Victoria Bowman, St Nicholas Hospice Care’s Trusts and Grants Lead, said: “We are so grateful to West Suffolk Council for deciding that some of their Community Chest funding should go to the hospice this year.
“This funding will make a massive difference to us and our work to ensure that everyone has the very best care at the end of their lives.
“Our healthcare assistants do an amazing job in the community. They support people and their families at the most difficult times in their lives.
“We have seen that the coronavirus has led to an increase in the number of people wanting to die at home.
“In 2020-21 our community nursing team, which our hospice healthcare assistants are an important part of, saw a 28 per cent increase in the number of patients dying at home. Based on this, we believe the funding from West Suffolk Council could help us to support 400 people caring for someone who is dying at home.”
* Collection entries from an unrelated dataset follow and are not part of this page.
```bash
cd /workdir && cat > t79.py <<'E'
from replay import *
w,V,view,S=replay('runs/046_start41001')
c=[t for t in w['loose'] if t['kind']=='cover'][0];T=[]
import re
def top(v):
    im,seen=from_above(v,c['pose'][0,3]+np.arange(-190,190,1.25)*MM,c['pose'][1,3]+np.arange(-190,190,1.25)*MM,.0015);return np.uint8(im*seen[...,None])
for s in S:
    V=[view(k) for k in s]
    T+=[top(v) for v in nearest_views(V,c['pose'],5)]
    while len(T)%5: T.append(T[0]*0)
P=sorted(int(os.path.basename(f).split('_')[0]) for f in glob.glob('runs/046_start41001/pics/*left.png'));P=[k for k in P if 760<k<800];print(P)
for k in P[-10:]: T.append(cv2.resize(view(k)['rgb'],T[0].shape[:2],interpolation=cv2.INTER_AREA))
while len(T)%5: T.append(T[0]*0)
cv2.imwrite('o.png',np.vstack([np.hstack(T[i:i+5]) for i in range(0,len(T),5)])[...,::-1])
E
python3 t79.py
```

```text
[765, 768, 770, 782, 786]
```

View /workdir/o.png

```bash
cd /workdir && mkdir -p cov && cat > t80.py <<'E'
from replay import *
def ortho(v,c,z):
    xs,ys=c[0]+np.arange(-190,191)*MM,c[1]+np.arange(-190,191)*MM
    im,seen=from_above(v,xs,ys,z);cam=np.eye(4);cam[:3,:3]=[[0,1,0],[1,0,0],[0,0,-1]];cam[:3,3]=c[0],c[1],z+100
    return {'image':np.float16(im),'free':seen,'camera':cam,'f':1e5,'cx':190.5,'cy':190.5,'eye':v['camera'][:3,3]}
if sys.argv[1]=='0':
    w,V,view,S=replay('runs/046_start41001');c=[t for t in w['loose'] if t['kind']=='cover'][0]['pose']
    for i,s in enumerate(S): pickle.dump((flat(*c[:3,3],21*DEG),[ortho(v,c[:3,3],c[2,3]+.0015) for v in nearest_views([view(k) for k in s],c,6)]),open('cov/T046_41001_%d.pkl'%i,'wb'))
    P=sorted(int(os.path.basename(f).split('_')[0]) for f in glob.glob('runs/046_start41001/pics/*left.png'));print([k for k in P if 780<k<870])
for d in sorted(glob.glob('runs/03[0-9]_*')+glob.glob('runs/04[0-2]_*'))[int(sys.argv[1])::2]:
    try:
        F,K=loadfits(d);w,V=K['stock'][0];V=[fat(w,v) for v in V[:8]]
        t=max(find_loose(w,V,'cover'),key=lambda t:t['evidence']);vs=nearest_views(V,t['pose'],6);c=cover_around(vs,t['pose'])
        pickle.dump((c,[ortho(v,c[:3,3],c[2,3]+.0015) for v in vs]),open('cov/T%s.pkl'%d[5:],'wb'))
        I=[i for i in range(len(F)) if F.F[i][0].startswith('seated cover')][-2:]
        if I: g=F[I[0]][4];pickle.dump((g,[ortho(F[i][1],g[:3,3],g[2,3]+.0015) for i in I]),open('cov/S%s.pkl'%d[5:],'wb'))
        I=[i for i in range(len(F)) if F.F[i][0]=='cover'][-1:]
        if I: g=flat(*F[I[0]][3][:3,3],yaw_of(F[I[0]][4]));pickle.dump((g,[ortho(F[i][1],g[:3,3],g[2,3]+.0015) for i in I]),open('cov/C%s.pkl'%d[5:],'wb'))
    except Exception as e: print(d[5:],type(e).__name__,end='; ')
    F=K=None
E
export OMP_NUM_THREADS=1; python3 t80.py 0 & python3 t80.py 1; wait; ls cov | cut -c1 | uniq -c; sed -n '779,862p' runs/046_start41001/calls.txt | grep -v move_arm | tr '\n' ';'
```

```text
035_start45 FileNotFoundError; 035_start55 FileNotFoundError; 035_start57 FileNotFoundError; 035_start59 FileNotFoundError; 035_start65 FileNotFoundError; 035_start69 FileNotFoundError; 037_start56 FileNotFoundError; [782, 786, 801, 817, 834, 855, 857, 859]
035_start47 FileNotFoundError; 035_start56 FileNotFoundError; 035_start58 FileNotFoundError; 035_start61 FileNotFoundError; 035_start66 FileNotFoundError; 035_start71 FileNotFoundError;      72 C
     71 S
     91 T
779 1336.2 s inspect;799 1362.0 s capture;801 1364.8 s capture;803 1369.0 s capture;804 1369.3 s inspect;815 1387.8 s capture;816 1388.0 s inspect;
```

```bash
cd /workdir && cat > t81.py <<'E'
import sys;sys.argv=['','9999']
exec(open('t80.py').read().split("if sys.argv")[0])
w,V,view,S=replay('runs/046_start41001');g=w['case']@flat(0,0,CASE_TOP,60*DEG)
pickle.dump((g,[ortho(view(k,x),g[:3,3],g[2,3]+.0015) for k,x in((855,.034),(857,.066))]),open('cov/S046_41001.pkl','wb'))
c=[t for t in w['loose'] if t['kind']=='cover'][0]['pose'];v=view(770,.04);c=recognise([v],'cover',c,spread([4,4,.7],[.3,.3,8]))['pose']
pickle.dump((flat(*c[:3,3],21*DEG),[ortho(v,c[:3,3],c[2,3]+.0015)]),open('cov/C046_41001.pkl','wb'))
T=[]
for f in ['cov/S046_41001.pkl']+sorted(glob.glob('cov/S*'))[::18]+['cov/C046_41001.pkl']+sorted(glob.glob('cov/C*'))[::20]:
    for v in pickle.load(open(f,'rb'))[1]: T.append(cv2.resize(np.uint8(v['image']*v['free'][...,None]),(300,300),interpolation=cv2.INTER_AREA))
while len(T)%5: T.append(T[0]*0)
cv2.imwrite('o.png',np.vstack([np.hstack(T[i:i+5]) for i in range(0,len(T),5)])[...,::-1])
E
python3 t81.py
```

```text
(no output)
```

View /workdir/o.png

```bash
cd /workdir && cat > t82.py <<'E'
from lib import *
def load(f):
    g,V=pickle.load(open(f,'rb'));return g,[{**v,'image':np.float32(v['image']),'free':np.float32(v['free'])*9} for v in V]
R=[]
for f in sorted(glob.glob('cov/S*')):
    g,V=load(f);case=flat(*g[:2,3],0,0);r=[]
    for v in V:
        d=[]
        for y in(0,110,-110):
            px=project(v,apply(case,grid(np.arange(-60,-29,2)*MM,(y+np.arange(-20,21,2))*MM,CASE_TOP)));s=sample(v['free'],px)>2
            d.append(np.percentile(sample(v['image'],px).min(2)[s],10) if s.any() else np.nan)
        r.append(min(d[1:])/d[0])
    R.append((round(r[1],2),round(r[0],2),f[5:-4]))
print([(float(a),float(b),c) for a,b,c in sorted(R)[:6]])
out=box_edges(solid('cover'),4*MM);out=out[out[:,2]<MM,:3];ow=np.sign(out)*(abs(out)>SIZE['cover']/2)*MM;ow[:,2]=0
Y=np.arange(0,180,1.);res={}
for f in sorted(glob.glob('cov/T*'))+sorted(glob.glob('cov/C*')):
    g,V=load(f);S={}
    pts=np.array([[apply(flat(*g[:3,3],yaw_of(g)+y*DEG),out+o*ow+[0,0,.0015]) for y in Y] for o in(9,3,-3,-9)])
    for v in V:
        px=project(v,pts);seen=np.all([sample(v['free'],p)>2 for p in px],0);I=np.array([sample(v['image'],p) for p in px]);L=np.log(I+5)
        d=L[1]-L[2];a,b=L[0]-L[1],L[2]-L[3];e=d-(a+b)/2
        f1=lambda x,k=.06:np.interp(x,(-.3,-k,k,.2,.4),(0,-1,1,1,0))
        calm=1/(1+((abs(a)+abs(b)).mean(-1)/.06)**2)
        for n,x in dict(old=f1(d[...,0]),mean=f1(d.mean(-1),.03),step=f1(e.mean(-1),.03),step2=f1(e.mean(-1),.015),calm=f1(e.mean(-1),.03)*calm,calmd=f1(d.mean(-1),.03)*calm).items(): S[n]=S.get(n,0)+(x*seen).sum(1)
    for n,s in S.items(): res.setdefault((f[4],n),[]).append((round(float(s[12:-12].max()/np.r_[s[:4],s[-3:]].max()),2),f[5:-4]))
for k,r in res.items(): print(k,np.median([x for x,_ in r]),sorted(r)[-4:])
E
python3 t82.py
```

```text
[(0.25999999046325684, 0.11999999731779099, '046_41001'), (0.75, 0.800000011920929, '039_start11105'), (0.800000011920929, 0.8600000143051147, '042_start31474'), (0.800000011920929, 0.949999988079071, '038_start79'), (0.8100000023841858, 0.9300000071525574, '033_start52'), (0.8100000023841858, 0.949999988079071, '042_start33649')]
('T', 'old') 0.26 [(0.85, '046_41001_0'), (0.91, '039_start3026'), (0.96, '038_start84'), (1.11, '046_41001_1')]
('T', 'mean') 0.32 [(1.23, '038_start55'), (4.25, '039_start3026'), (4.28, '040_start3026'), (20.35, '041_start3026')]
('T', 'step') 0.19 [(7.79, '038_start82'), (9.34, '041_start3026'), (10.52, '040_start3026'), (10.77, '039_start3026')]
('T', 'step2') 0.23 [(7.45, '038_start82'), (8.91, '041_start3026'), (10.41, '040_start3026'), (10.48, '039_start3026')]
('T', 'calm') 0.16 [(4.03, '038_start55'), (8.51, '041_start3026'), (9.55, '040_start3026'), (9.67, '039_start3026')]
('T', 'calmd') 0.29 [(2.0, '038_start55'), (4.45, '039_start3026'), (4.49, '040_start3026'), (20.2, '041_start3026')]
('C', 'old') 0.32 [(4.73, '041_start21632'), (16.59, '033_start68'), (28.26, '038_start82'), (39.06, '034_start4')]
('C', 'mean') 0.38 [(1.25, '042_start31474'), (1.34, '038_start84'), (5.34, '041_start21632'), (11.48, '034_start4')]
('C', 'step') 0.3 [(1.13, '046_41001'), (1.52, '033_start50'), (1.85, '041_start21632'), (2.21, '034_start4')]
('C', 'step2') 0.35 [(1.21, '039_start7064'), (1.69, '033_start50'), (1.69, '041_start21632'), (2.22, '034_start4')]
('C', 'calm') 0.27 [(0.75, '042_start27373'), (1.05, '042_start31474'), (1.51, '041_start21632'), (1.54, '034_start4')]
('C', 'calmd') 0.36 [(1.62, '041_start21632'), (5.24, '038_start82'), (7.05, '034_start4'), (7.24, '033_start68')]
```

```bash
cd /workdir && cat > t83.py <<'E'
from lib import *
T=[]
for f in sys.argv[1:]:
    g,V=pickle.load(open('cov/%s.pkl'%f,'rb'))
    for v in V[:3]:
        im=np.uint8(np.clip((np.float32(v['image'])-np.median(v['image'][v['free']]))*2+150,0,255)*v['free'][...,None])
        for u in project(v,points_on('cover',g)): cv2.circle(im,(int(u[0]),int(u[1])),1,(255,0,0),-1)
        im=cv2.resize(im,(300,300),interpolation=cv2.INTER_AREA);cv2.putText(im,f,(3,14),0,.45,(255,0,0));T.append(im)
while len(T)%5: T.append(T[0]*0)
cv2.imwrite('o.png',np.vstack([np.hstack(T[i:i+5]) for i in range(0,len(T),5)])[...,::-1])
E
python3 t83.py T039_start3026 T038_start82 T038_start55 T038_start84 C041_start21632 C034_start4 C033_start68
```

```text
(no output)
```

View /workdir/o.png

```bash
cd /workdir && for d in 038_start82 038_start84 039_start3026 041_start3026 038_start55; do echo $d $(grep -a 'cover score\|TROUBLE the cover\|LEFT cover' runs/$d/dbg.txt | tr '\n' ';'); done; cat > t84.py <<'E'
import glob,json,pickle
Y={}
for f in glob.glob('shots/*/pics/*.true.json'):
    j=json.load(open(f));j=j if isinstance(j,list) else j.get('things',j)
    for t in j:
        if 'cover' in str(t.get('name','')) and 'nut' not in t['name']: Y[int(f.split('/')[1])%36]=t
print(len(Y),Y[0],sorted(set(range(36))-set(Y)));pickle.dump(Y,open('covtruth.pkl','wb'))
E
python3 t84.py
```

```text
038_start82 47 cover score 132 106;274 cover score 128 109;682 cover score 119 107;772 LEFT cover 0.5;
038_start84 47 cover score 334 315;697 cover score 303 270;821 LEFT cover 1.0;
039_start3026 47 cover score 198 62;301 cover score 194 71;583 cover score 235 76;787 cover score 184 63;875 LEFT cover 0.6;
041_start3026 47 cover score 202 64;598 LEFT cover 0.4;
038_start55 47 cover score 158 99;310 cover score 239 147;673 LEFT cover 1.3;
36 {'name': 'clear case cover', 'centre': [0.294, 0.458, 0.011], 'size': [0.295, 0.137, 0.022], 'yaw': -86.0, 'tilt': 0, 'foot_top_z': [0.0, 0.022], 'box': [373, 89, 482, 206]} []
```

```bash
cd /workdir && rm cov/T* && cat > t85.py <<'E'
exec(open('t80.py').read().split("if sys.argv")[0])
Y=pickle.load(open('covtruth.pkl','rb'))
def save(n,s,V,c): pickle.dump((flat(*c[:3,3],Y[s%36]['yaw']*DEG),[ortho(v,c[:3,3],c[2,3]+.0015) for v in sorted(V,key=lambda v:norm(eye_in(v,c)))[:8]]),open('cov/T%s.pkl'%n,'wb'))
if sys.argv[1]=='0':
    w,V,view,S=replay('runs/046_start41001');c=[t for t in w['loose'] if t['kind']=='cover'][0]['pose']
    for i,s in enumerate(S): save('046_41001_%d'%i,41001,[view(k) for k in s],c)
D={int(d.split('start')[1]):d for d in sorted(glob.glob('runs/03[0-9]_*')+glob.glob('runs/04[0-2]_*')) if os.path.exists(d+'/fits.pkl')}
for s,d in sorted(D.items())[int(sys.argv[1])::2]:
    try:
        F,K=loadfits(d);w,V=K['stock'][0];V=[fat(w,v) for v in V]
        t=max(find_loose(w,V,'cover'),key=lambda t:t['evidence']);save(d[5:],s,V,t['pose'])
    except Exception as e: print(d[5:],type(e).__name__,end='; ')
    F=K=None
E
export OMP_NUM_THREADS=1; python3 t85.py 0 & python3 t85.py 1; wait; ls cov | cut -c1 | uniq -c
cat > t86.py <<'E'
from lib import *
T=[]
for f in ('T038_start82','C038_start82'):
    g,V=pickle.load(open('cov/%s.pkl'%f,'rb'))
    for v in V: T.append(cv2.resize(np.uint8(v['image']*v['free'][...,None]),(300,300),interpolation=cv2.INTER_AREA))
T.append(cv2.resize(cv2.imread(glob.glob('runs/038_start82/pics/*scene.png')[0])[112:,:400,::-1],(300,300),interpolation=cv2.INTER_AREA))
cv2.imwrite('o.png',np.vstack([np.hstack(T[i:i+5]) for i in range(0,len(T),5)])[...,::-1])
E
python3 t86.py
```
As part of their work, hospice healthcare assistants go to patients’ homes to coach family members to develop caring skills. This can include teaching practical skills such as managing mouth care at the end of life or turning someone in bed safely. They can also signpost families to other hospice services, which may be able to help.
Patsy has been a hospice healthcare assistant at St Nic’s for the past nine months. She visits those in the community at the end of their lives and offers emotional and practical support to those caring for them.
Patsy said: “Providing support for families and those caring for people at the end of their lives is such an important part of what we do. The support we give enables loved ones and carers to provide what is needed to help people stay at home, which is where most people want to be when they are dying, surrounded by the people, pets and surroundings they love.
“We provide those caring for them with education on the personal care side of supporting someone how to move people in their beds, but we are also there for emotional support and to give advice on things that they may be worried about, we treat them in the same way we do our patients, as individuals.
“Often, when we arrive, people are very stressed. They have a lot of worries, and we try to help them cope. It is a big thing to accept help; people will say, ‘no, we can manage, we can manage, and that’s their choice, but they need to know that we are here for what they need, we are there for them. Our support can also help them still be who they are. A wife is still a wife. A husband is still a husband.”
West Suffolk Council made £466,733 worth of Community Chest funding available for 2022-23, which, including St Nicholas Hospice Care, has resulted in 30 community groups, charities and voluntary organisations benefiting from their support.